Познер приоткрыл было рот, но задумался о чем-то и закрыл его вновь.
– Фра-а-анция… – с отвращением протянул Бельмондо. – Тьфутыблять! Не страна, а какая-то утопия!
Одна на всех
Этот кабинет Гольдовский себе представлял совсем не так. Думал увидеть номенклатурный дубовый стол, способный вынести танковый таран, державный портрет Сами-Знаете-Кого маслом в резной золотой раме, белые вертушки спецсвязи с гербами, мраморные пепельницы…
И был приятно удивлен. Скандинавский минимал, огромная плазма в углу и тонкий «Мак» в алюминиевом корпусе на стеклянном дизайнерском столе. Даже Сами-Знаете-Кто глядел со стены с лукавым ленинским прищуром, прижимая карабин к обнаженному торсу. Все говорило о том, что хозяин кабинета – человек продвинутый.

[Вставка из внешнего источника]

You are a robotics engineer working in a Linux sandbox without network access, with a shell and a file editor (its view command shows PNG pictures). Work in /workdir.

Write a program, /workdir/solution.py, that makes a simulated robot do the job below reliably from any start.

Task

– Вы хороший специалист, – бесцветно произнес тот. – Видел ваши работы по силиконовому мозгу. Очень креативно. И эта тема с куриными окорочками тоже. В общем, мне кажется, вы доросли до настоящего челленджа.
Гольдовский смущенно кашлянул. Когда вчера ему позвонили с неопределяемого номера и представились, он сначала решил, что его разыгрывают приятели, потом утер внезапную испарину и судорожно закивал. Всю ночь он ворочался, пытаясь вообразить, о чем же завтра пойдет разговор…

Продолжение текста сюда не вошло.